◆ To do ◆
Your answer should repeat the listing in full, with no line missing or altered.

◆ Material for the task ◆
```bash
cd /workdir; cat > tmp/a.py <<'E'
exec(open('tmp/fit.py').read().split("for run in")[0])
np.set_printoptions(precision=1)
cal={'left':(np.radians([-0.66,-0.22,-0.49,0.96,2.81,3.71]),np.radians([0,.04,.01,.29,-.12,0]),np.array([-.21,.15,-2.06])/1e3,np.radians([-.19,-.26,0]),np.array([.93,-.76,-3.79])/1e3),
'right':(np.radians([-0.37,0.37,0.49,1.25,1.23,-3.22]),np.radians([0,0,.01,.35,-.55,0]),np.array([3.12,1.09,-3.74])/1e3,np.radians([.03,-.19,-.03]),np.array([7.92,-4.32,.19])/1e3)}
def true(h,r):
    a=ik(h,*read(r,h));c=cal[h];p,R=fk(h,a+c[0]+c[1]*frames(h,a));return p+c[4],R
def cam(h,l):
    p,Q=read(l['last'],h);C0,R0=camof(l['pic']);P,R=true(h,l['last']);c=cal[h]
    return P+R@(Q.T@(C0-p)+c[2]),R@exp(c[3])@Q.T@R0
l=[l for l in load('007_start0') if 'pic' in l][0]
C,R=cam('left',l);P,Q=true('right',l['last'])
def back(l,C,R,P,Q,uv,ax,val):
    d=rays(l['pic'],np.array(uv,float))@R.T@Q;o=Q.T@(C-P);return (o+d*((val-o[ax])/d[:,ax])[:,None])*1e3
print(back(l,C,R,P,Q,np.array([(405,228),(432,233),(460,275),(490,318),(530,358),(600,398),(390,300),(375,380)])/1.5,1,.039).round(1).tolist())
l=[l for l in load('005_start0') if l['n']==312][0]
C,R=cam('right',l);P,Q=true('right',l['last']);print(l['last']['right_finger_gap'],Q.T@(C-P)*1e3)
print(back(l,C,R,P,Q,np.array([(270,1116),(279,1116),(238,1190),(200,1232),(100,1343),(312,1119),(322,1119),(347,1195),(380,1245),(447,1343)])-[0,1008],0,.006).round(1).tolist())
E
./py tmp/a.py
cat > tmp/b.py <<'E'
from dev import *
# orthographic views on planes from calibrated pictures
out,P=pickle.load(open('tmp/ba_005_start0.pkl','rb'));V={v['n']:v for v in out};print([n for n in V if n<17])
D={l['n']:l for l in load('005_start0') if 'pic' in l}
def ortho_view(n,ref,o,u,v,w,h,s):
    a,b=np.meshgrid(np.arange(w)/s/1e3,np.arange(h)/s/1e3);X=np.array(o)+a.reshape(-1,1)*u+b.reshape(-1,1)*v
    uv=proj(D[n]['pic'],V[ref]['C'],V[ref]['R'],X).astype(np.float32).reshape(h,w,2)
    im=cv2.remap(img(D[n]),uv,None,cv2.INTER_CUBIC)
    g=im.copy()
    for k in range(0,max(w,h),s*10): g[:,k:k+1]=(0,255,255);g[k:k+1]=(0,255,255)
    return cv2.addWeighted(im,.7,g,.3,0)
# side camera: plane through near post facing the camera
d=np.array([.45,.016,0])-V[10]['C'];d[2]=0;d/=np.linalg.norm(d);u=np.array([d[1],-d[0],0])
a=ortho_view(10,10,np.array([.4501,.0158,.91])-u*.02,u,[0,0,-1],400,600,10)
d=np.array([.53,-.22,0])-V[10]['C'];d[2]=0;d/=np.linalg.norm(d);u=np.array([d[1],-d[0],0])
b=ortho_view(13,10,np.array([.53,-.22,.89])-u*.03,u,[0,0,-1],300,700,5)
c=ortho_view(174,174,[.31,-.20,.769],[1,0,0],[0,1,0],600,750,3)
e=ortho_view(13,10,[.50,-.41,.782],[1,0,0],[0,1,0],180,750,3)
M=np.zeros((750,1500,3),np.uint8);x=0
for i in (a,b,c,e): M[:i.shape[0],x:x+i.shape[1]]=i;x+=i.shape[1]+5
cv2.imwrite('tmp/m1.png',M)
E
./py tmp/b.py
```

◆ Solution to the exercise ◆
```bash
cd /workdir; cat > tmp/a.py <<'E'
exec(open('tmp/fit.py').read().split("for run in")[0])
np.set_printoptions(precision=1)
cal={'left':(np.radians([-0.66,-0.22,-0.49,0.96,2.81,3.71]),np.radians([0,.04,.01,.29,-.12,0]),np.array([-.21,.15,-2.06])/1e3,np.radians([-.19,-.26,0]),np.array([.93,-.76,-3.79])/1e3),
'right':(np.radians([-0.37,0.37,0.49,1.25,1.23,-3.22]),np.radians([0,0,.01,.35,-.55,0]),np.array([3.12,1.09,-3.74])/1e3,np.radians([.03,-.19,-.03]),np.array([7.92,-4.32,.19])/1e3)}
def true(h,r):
    a=ik(h,*read(r,h));c=cal[h];p,R=fk(h,a+c[0]+c[1]*frames(h,a));return p+c[4],R
def cam(h,l):
    p,Q=read(l['last'],h);C0,R0=camof(l['pic']);P,R=true(h,l['last']);c=cal[h]
    return P+R@(Q.T@(C0-p)+c[2]),R@exp(c[3])@Q.T@R0
l=[l for l in load('007_start0') if 'pic' in l][0]
C,R=cam('left',l);P,Q=true('right',l['last'])
def back(l,C,R,P,Q,uv,ax,val):
    d=rays(l['pic'],np.array(uv,float))@R.T@Q;o=Q.T@(C-P);return (o+d*((val-o[ax])/d[:,ax])[:,None])*1e3
print(back(l,C,R,P,Q,np.array([(405,228),(432,233),(460,275),(490,318),(530,358),(600,398),(390,300),(375,380)])/1.5,1,.039).round(1).tolist())
l=[l for l in load('005_start0') if l['n']==312][0]
C,R=cam('right',l);P,Q=true('right',l['last']);print(l['last']['right_finger_gap'],Q.T@(C-P)*1e3)
print(back(l,C,R,P,Q,np.array([(270,1116),(279,1116),(238,1190),(200,1232),(100,1343),(312,1119),(322,1119),(347,1195),(380,1245),(447,1343)])-[0,1008],0,.006).round(1).tolist())
E
./py tmp/a.py
cat > tmp/b.py <<'E'
from dev import *
# orthographic views on planes from calibrated pictures
out,P=pickle.load(open('tmp/ba_005_start0.pkl','rb'));V={v['n']:v for v in out};print([n for n in V if n<17])
D={l['n']:l for l in load('005_start0') if 'pic' in l}
def ortho_view(n,ref,o,u,v,w,h,s):
    a,b=np.meshgrid(np.arange(w)/s/1e3,np.arange(h)/s/1e3);X=np.array(o)+a.reshape(-1,1)*u+b.reshape(-1,1)*v
    uv=proj(D[n]['pic'],V[ref]['C'],V[ref]['R'],X).astype(np.float32).reshape(h,w,2)
    im=cv2.remap(img(D[n]),uv,None,cv2.INTER_CUBIC)
    g=im.copy()
    for k in range(0,max(w,h),s*10): g[:,k:k+1]=(0,255,255);g[k:k+1]=(0,255,255)
    return cv2.addWeighted(im,.7,g,.3,0)
# side camera: plane through near post facing the camera
d=np.array([.45,.016,0])-V[10]['C'];d[2]=0;d/=np.linalg.norm(d);u=np.array([d[1],-d[0],0])
a=ortho_view(10,10,np.array([.4501,.0158,.91])-u*.02,u,[0,0,-1],400,600,10)
d=np.array([.53,-.22,0])-V[10]['C'];d[2]=0;d/=np.linalg.norm(d);u=np.array([d[1],-d[0],0])
b=ortho_view(13,10,np.array([.53,-.22,.89])-u*.03,u,[0,0,-1],300,700,5)
c=ortho_view(174,174,[.31,-.20,.769],[1,0,0],[0,1,0],600,750,3)
e=ortho_view(13,10,[.50,-.41,.782],[1,0,0],[0,1,0],180,750,3)
M=np.zeros((750,1500,3),np.uint8);x=0
for i in (a,b,c,e): M[:i.shape[0],x:x+i.shape[1]]=i;x+=i.shape[1]+5
cv2.imwrite('tmp/m1.png',M)
E
./py tmp/b.py
```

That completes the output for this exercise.